Great post Andy. Although I think that Gorillaz aren't popular enough to constitute the defining band of our generation, I do think that their qualities as a virtual band melding different genres etc. do hit on many of the defining qualities of twenty-first century pop culture. Alan suggested Outkast as another possible candidate, but we mainly agreed that there just isn't a band like Nirvana or The Beatles nowadays that is so universally popular and captures the mindset of the nation's youth.

Maybe this is due to the splintering of popular culture into so many little niches. In the age of mp3s, netflix, amazon et al, there's so much access to media beyond what's mainstream that it's hard for one dominant culture, musically or otherwise, to emerge.

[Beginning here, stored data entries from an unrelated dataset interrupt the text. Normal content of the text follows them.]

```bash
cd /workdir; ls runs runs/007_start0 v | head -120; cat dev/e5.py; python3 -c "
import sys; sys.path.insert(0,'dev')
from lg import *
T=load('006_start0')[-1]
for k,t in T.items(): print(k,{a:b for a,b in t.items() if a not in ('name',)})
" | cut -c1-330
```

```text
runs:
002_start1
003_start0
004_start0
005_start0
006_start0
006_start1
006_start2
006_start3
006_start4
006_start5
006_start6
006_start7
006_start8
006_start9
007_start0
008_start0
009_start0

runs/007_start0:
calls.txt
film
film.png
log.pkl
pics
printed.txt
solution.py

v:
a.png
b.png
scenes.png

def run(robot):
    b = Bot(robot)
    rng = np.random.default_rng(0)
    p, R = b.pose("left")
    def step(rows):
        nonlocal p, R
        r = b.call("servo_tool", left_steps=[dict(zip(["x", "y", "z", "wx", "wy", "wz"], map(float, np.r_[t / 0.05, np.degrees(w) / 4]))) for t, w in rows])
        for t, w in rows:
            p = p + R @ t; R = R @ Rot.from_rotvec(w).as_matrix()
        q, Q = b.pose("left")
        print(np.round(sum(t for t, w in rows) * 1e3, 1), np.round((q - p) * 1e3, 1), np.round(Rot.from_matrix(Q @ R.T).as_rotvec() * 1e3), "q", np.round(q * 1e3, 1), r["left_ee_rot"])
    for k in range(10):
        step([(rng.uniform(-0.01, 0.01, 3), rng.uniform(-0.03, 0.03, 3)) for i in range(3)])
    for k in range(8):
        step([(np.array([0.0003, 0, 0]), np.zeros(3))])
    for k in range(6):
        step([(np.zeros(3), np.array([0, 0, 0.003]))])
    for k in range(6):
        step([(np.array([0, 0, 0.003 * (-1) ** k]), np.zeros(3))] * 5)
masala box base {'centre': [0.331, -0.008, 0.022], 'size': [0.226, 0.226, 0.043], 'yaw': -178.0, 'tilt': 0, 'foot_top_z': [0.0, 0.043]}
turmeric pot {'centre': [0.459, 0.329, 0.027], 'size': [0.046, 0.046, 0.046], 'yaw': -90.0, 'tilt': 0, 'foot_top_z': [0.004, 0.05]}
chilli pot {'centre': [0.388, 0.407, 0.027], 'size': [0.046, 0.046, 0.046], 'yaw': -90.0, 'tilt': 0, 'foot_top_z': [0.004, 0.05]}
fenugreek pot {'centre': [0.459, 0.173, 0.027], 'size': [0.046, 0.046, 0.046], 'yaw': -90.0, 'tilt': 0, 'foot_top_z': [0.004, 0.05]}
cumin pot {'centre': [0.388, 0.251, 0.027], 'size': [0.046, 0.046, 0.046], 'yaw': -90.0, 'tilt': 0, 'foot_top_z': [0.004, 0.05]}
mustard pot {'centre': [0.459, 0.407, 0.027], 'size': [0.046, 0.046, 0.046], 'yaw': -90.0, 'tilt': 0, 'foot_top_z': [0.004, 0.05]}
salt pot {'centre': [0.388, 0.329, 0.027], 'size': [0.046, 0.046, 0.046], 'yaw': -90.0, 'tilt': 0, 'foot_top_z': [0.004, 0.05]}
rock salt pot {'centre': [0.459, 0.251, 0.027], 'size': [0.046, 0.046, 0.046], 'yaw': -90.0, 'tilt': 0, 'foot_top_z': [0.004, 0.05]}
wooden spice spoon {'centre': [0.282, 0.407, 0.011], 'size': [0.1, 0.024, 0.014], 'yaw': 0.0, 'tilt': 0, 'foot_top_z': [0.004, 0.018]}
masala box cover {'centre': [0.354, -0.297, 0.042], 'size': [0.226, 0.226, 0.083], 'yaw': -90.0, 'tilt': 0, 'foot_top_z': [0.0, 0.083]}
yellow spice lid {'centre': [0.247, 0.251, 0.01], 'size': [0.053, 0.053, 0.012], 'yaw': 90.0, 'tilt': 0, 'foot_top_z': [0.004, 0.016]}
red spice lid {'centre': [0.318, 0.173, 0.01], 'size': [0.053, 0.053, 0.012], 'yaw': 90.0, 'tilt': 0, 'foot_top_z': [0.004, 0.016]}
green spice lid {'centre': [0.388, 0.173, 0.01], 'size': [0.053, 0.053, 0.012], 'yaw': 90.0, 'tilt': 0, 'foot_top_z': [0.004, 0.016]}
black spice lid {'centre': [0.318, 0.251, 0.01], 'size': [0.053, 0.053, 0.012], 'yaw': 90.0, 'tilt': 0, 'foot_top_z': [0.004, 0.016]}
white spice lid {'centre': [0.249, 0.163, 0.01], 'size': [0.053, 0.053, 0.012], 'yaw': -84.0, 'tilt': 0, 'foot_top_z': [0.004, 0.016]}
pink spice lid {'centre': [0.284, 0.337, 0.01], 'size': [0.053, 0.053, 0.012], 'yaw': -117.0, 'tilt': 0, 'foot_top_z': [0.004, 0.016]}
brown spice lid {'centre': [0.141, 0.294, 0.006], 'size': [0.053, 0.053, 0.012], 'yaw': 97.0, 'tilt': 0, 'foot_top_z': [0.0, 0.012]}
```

An interesting statistical idea behind this shift in cultureal representation is that of the "Long Tail." Here's the article from Wired Magazine that first used the term in that sense. It's pretty interesting stuff. Maybe we're truly witnessing the age where nothing exists culturally but splintered pastiche, echoes of former movements. It seems that's part of what you were saying a group like Gorillaz embodies, Andy, which is why I think they are a particularly interesting example within today's popular music.

Wednesday, April 26, 2006

Laughing Gas, These Hazmats

Bill Simmons just wrote a great article prophesying upcoming moments in the NBA playoffs through the lens of Pearl Jam lyrics. Spurred by this, Bryan and I started talking about how much we regret not being able to see a truly generation-defining band while in college. Simmons was talking about Pearl Jam, but I think that Nirvana is an even better example. College students were nuts for Nirvana to a degree that I don’t think our generation can really comprehend, because Nirvana occupied a sort of societal pinnacle. Bryan and I actually spent some time trying to figure out what band fills that role today, and our initial verdict was that there simply isn’t one. I love Queens of the Stone Age, but they just don’t pack the same punch as Nirvana; whether you liked or hated Kurt Cobain, you had to have some kind of opinion on the topic. It wasn’t just MTV viewers: eighties-rockers hated the band for their supposed role in the death of hair metal, while the alt/underground crew fell in immediate love with them for their roots in the hardcore and alternative scene. Again, whether or not you liked Nirvana, you had to recognize that they were saying something. Today, what are popular music acts saying?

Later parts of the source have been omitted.